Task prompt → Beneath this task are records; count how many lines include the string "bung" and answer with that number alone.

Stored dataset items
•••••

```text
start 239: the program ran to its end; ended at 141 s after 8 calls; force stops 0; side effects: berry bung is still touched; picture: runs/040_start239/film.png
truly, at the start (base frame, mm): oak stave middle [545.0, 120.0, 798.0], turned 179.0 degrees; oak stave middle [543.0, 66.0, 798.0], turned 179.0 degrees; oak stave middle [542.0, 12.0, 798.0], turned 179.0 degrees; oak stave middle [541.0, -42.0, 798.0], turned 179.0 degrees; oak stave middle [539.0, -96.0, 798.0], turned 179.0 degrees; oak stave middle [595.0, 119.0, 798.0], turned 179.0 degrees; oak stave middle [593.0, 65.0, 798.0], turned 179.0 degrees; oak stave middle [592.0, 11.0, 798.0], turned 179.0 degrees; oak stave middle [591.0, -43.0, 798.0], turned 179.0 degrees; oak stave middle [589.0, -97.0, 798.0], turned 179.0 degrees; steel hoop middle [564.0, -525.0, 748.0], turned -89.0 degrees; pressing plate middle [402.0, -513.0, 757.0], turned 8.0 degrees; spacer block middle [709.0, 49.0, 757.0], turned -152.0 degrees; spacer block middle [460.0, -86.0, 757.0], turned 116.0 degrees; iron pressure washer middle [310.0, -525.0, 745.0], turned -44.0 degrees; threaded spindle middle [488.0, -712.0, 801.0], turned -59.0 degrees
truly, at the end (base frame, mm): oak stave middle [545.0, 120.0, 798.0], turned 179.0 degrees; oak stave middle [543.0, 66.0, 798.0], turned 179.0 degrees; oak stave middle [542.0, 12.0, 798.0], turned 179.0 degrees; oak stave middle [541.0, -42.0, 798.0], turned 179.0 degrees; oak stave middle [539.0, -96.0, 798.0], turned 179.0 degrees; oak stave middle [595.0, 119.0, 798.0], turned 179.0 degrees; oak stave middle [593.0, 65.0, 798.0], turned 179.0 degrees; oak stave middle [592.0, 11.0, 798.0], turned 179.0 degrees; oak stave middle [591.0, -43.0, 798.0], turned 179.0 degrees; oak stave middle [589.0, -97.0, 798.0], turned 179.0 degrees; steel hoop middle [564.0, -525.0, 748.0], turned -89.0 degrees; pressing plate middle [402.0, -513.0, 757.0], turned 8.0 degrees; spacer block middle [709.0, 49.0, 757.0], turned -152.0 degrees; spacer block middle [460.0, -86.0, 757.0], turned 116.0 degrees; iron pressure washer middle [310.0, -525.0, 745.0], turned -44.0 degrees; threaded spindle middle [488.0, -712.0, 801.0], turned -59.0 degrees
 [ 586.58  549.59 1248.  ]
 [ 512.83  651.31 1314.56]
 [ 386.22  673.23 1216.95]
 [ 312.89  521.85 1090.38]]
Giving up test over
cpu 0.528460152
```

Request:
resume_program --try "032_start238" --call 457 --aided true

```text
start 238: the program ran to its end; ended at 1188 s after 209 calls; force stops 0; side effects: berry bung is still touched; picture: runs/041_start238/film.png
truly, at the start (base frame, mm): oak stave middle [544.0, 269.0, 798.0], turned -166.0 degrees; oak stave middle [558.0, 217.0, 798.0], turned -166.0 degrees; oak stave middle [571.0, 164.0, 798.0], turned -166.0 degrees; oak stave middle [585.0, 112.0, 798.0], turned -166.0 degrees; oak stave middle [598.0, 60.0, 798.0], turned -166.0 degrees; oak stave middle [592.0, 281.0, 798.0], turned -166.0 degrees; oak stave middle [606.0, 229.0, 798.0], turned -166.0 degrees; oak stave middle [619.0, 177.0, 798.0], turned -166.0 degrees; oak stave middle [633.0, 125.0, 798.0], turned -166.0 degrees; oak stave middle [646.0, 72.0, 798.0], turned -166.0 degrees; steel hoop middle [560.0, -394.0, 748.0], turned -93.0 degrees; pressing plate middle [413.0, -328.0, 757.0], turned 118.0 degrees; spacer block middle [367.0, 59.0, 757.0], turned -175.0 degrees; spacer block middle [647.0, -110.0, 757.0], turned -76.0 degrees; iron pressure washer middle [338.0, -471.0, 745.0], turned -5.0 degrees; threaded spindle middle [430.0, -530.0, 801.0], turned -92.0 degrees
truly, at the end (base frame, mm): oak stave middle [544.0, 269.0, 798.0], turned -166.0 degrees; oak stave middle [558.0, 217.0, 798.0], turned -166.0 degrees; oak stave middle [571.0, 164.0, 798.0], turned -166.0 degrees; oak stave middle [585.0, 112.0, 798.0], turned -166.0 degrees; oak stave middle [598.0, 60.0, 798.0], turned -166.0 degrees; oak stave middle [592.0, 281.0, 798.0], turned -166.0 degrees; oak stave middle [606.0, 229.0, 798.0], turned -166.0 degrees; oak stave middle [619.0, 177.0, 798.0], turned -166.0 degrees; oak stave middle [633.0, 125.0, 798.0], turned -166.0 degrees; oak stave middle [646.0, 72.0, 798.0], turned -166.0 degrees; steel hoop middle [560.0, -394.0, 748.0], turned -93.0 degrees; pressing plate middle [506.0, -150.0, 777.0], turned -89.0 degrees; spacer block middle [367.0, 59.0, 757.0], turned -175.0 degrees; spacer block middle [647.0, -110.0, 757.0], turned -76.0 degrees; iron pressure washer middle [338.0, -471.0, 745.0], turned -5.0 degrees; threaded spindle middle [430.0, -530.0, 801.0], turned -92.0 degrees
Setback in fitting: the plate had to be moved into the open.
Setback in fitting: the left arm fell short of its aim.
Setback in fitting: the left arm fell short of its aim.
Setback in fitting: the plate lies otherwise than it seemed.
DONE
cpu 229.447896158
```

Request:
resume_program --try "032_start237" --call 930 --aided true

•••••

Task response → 2